LOOKING back over the coronavirus crisis, what stands out is the professionalism, commitment and sheer courage of our medical and care staff on the front line.
That is why I believe we should take every possible step to prevent any additional and avoidable burdens on the health service. One of those is the inflow of visitors from overseas, some from countries with higher rates of the virus, others from countries where statistics are deeply unreliable.
Meanwhile, the tourist industry is close to collapse. We need to be ready to make a start on reviving it but we must do so in a way that does not add still more to the burdens on the National Health Service.
The issue of arrivals from overseas arose just a few weeks into the crisis. A study by Southampton University (reported by The Sunday Times over the past weekend) has since revealed that 190,000 people flew into the UK from Wuhan and other high-risk Chinese cities between January and March. That research has estimated that up to 1,900 of these passengers would have been infected by the virus.
However, the British government declined to take any action other than to distribute a leaflet to those arriving and make accommodation available near airports for those who wished to self-quarantine. They said that their response was based on scientific advice that testing all arrivals would not be effective as the test available at the time was not accurate so that much effort would be wasted trying to trace the contacts of arrivals who were not, in fact, carrying the virus.

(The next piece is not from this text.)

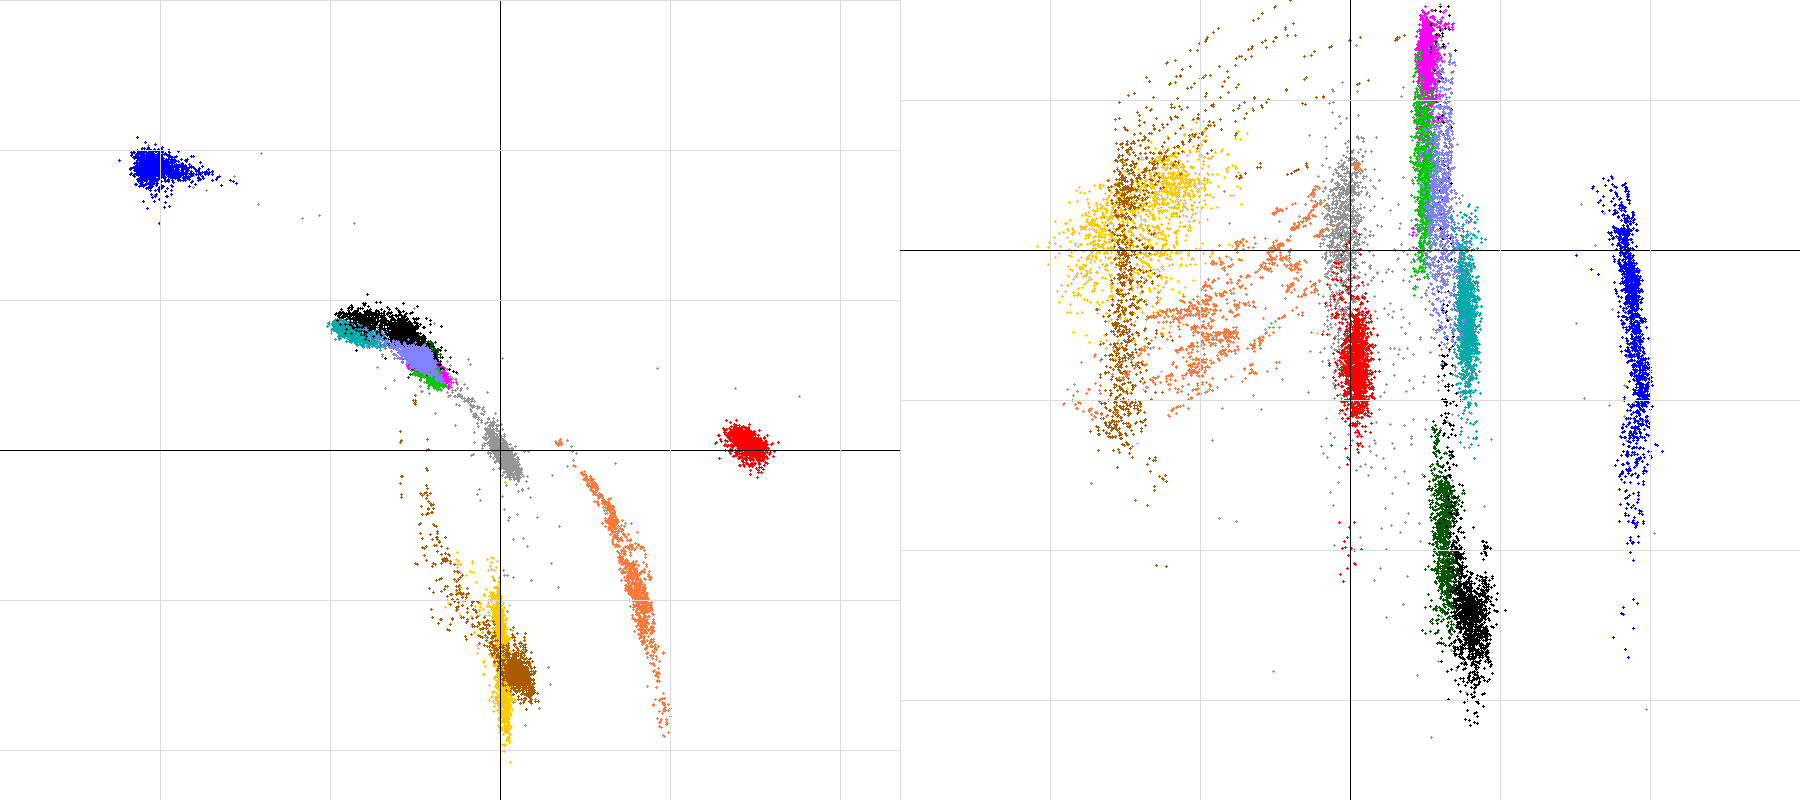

The time has now come to review foreign access to the UK unless and until a vaccine becomes available, and until we have the means to check that visitors have a vaccination certificate before they arrive at our airports.
Few people are aware that 48 nationalities from so-called non-visa countries can pitch up at our borders and be given leave to enter for up to six months. As those countries include the US, Japan, Argentina, Brazil and Mexico, we are talking about a total population of just over one billion.
They accounted for about 70 per cent of more than 13million annual non-EU visitor admissions over the past couple of years (or nearly ten million per year).
If we are to have any control over the inflow of tourists and visitors the first step must be to suspend this ‘non visa’ regime (try getting into the US without a visa now). That would give us some options before millions of passengers arrive on our doorstep.
At the same time, we should be thinking about how, in due course, we might be able to resuscitate our tourist industry. The key, however, must be to do it in a way that does not add even more to the pressures on the health and care sectors.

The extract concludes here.